Китайскими пейзажами можно восторгаться, совершенно не ожидая от них никакого формального новаторства. То же самое можно сказать о многовековой традиции христианского искусства: стигматы не вспыхивают вдруг в экспрессионистском гротеске, а от юродивых никто не ждет, что они вдруг зайдутся в кубистском экстазе. Одни и те же персонажи фигурируют в этих произведениях из века в век, причем иконография их остается практически неизменной, а репрезентационный авторитет нисколько не снижается. Советское искусство призвано было исполнять стабильные конфессиональные функции, а потому естественным образом было склонно к схожим повторам. На протяжении веков покровительство западноевропейского искусства было христианским, как и покровительство русского искусства середины ХХ века было советским. Когда Луначарский утверждал, что советское искусство должно вдохновляться «здоровыми пластами искусства прошлого (например, Ренессансом)»[562], он пытался обеспечить культурному производству именно такого рода стабильность, для него неразрывно связанную с высшими достижениями человечества. Взгляд этот подразумевает также ряд ортодоксальных норм, которые следовало поддерживать посредством ограничений, принуждения, давления. Поскольку революция большевиков должна была стать последней из всех революций, то их искусство не могло не быть стабильным, и единственно верно было предпочитать модернистскому ниспровержению четко спланированную систему проверенных временем ценностей, которая вызывала бы у народных масс стойкий интерес, развлекала бы их и помогала бы им развиваться.

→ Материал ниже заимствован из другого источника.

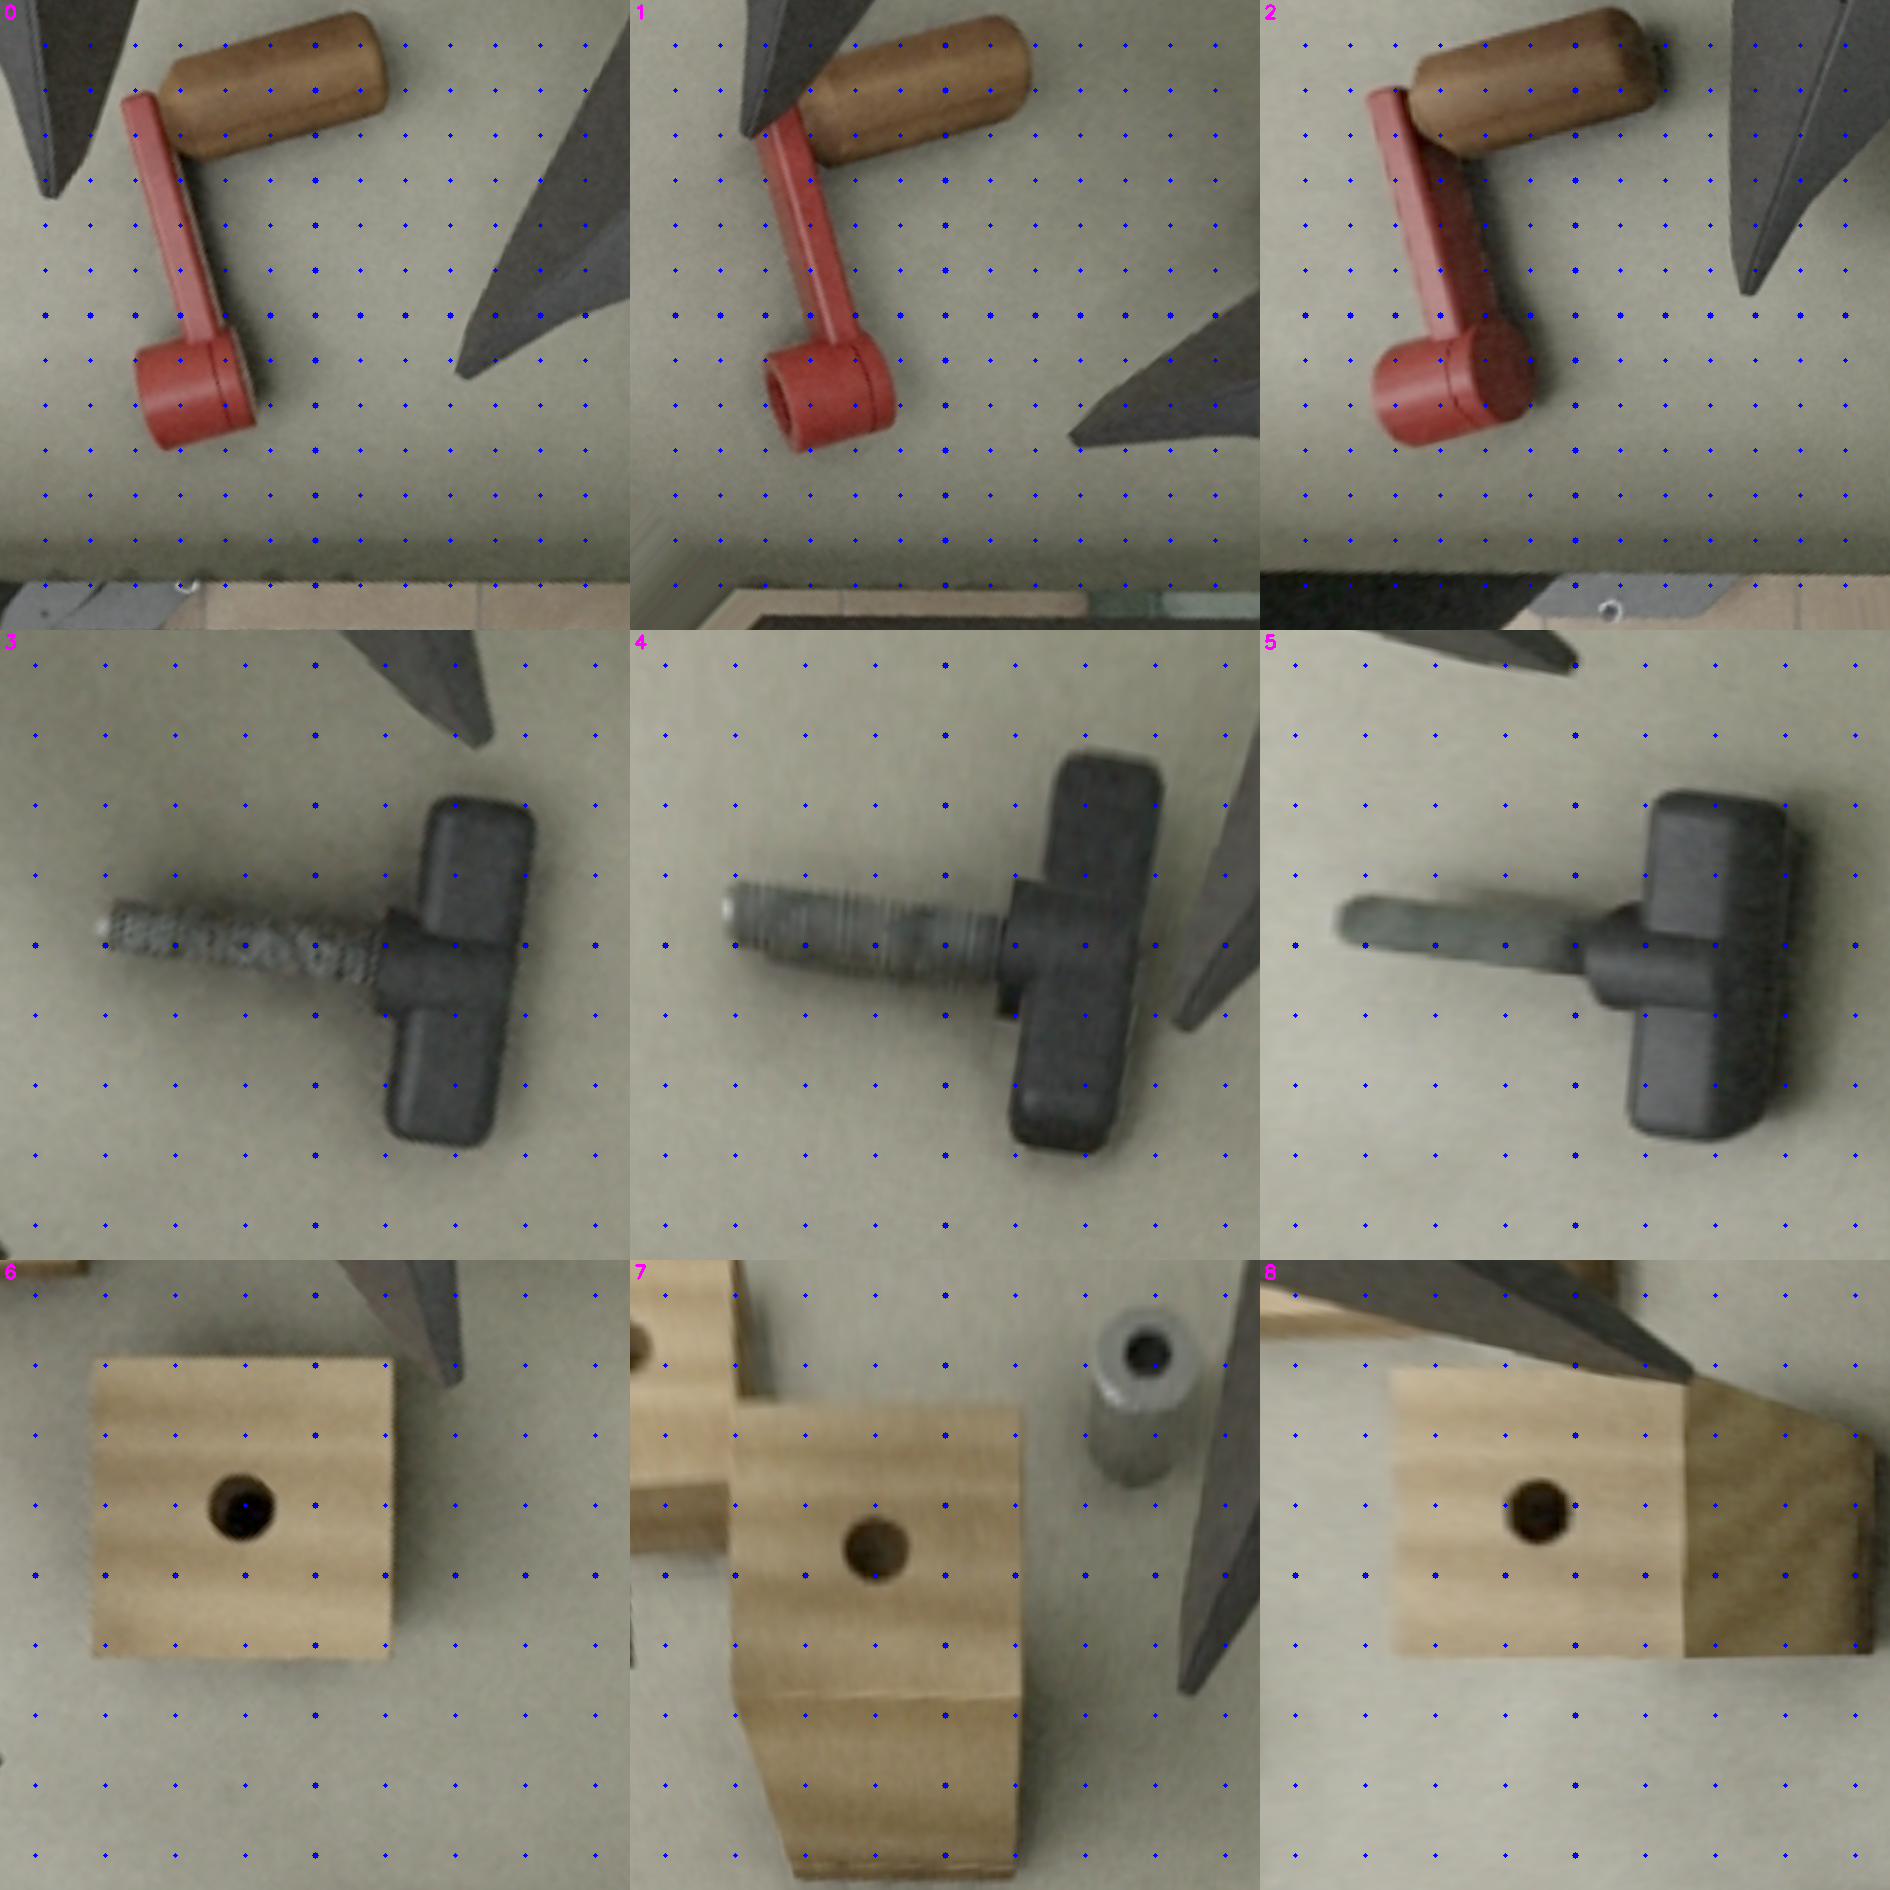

С этой точки зрения весь проект в целом можно счесть глубоко экспериментальным: как создать устойчивую систему из переменчивого хаоса модернизма, в котором художник считался провидцем новых неизбежных революций? Как художнику оставаться в рамках дозволенного, но при этом вызывать интерес? Хотя мы нередко полагаем, что это было не так, публика – читатели, кинозрители, театралы – очень активно потребляла искусство. Чтобы сделать поточное производство интересным, необходима определенная доля новаторства. Советские люди читали запоем и толпами ходили на балет и в оперу. Сможем ли мы извлечь какой-либо важный урок из этого эксперимента в создании публичного, коллективного искусства, основанного на единообразии – или даже единомыслии, – которое противоречит ценностям капиталистического искусства?
Современные исследователи посвятили немало времени произведениям, которые, как считалось раньше, не заслуживают вдумчивого критического разбора. Маршалл Лестер из Калифорнийского университета в Санта-Круз ведет чудесный киноклуб, где показывают исключительно жанровые фильмы. После каждого сеанса дискуссия начинается не сразу; кажется, что об увиденной картине решительно нечего сказать, кроме самого очевидного. Но как только беседа завязывается, зрители начинают делать самые неожиданные выводы. Жанровые фильмы, бульварная литература и другие формы поп-культуры непроизвольно выполняют важную работу по выражению коллективных тревог и перемен в мировоззрении. И «стандартное» советское искусство, несомненно, достигало схожих результатов. Даже если в советском искусстве того периода меньше гениальных личностей, дух времени все-таки должен был выразить себя в нем со всей присущей ему полнотой. Особого новаторства тут и не требуется; напротив, оно бы, пожалуй, помешало уловить едва заметные сдвиги, выраженные в повторах. Можно только надеяться, что в скором времени возникнет школа изучения советской культуры, которая будет толковать ее с той въедливостью, с которой Кэролайн Уокер Байнам толкует средневековые христианские артефакты[563]. Искусствоведы видят в Средних веках многочисленные коренные переломы, в отдельных случаях занявшие несколько столетий, которые были обусловлены как развитием живописной архитектоники, так и пересмотром общественных ценностей.